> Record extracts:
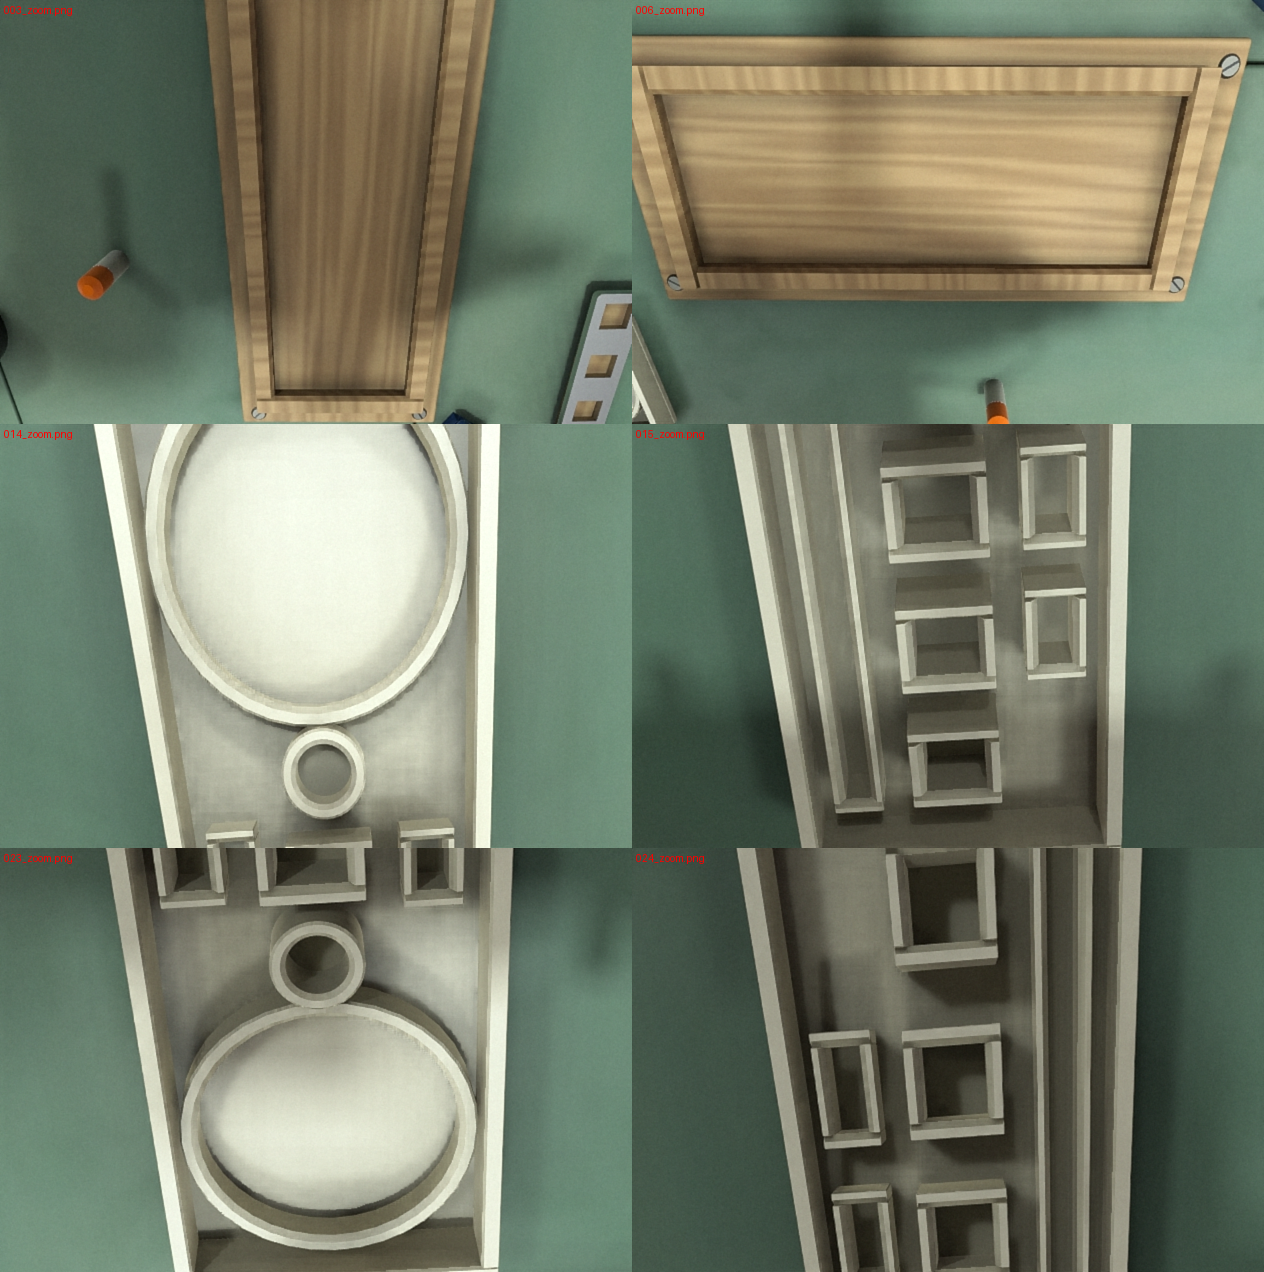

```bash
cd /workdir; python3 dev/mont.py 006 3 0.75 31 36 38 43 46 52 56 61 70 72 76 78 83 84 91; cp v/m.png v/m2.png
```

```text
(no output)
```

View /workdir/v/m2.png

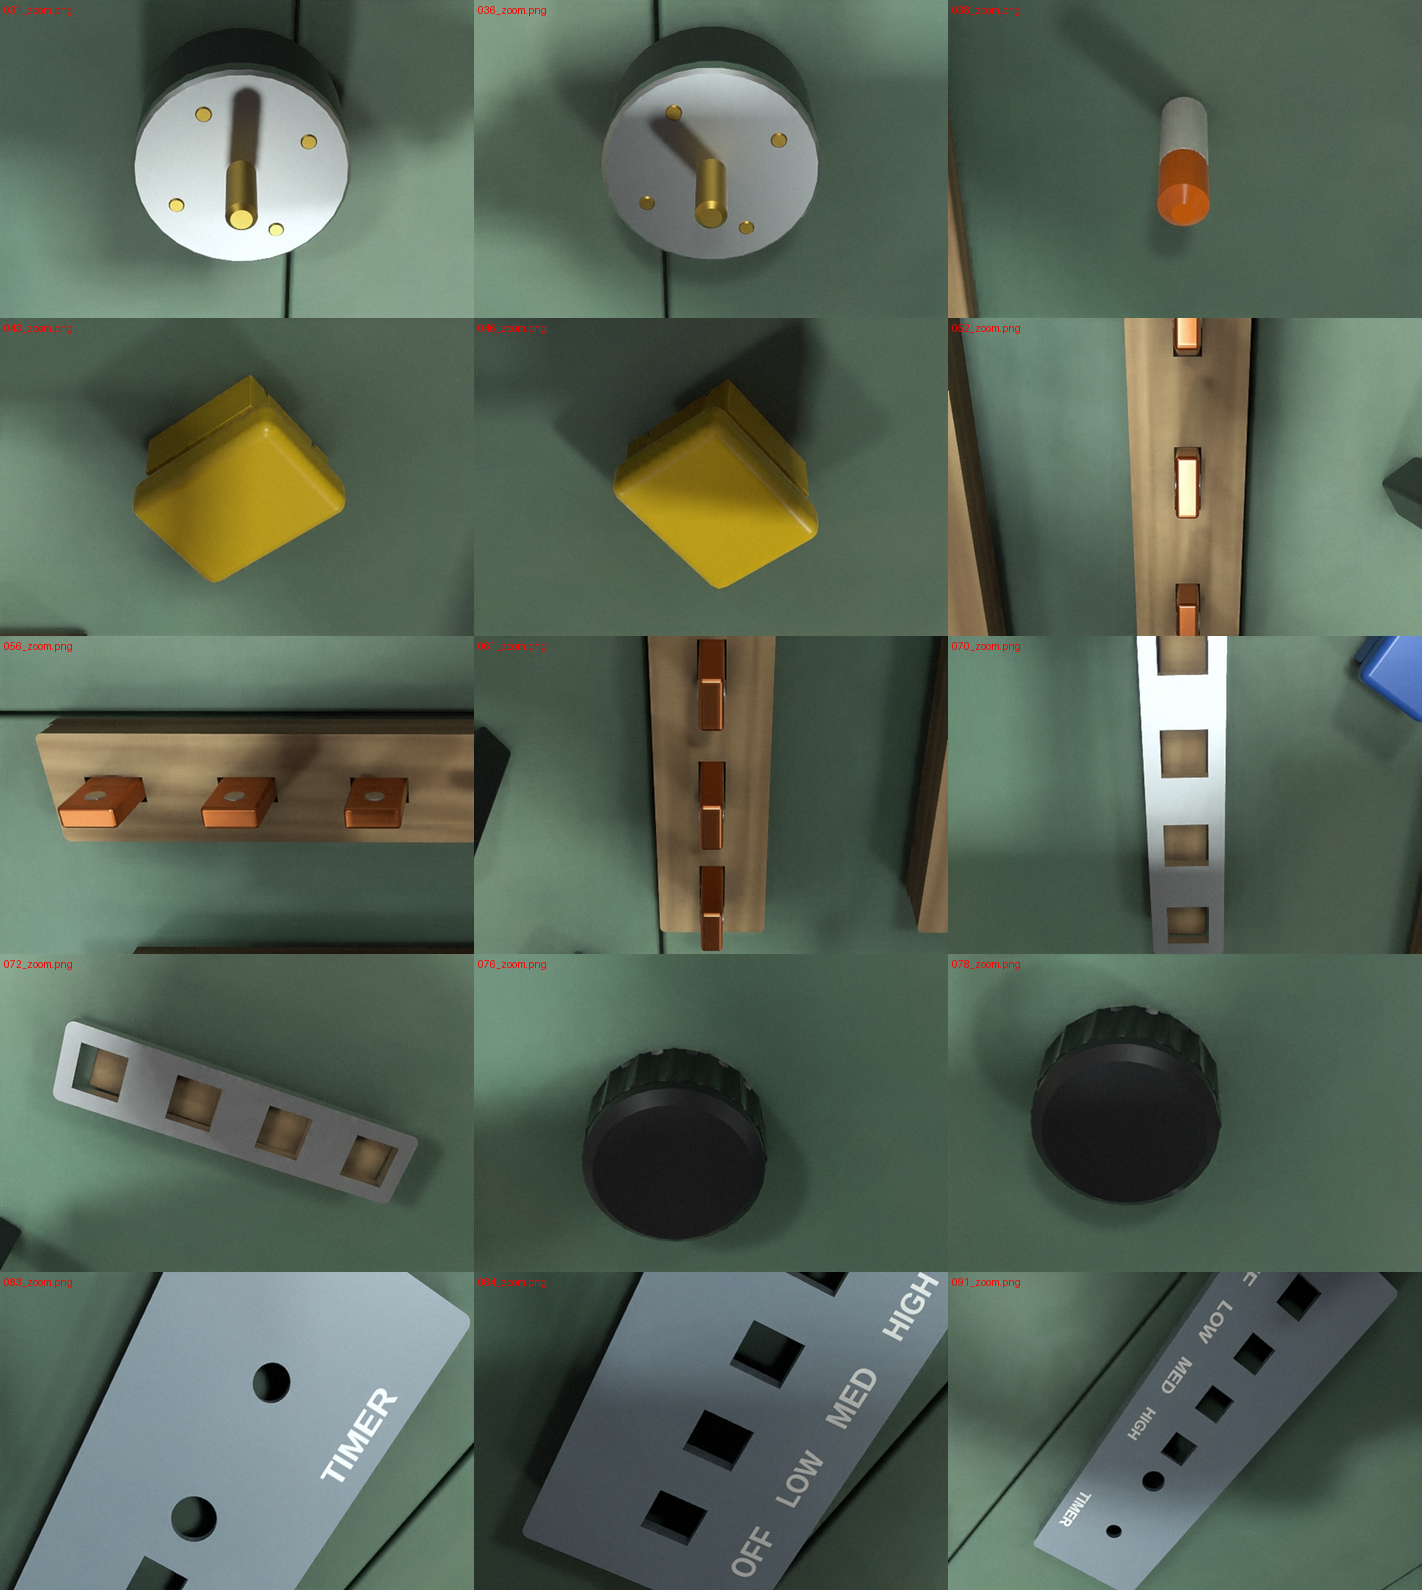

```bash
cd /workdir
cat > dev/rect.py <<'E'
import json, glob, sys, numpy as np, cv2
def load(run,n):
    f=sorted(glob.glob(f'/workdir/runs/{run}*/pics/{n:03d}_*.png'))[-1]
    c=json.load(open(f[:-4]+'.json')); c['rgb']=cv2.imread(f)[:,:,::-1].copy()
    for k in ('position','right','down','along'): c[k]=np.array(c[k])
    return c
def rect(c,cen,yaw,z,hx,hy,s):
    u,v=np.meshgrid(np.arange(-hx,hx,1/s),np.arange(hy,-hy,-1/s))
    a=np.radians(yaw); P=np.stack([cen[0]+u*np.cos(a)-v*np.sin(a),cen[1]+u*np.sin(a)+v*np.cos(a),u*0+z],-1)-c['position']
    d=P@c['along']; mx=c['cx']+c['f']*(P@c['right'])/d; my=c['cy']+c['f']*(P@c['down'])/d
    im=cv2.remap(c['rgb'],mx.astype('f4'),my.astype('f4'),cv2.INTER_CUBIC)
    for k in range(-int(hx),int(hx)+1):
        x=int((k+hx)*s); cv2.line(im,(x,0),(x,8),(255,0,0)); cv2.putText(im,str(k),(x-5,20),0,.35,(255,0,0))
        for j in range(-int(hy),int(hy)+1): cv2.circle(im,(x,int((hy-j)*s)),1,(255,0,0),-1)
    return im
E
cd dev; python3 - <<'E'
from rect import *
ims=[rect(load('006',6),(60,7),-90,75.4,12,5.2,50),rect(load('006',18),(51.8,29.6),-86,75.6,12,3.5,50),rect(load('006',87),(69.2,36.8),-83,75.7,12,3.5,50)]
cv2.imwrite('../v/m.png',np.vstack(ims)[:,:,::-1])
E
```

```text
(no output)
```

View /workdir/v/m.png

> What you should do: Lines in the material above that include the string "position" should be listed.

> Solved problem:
    for k in ('position','right','down','along'): c[k]=np.array(c[k])
    a=np.radians(yaw); P=np.stack([cen[0]+u*np.cos(a)-v*np.sin(a),cen[1]+u*np.sin(a)+v*np.cos(a),u*0+z],-1)-c['position']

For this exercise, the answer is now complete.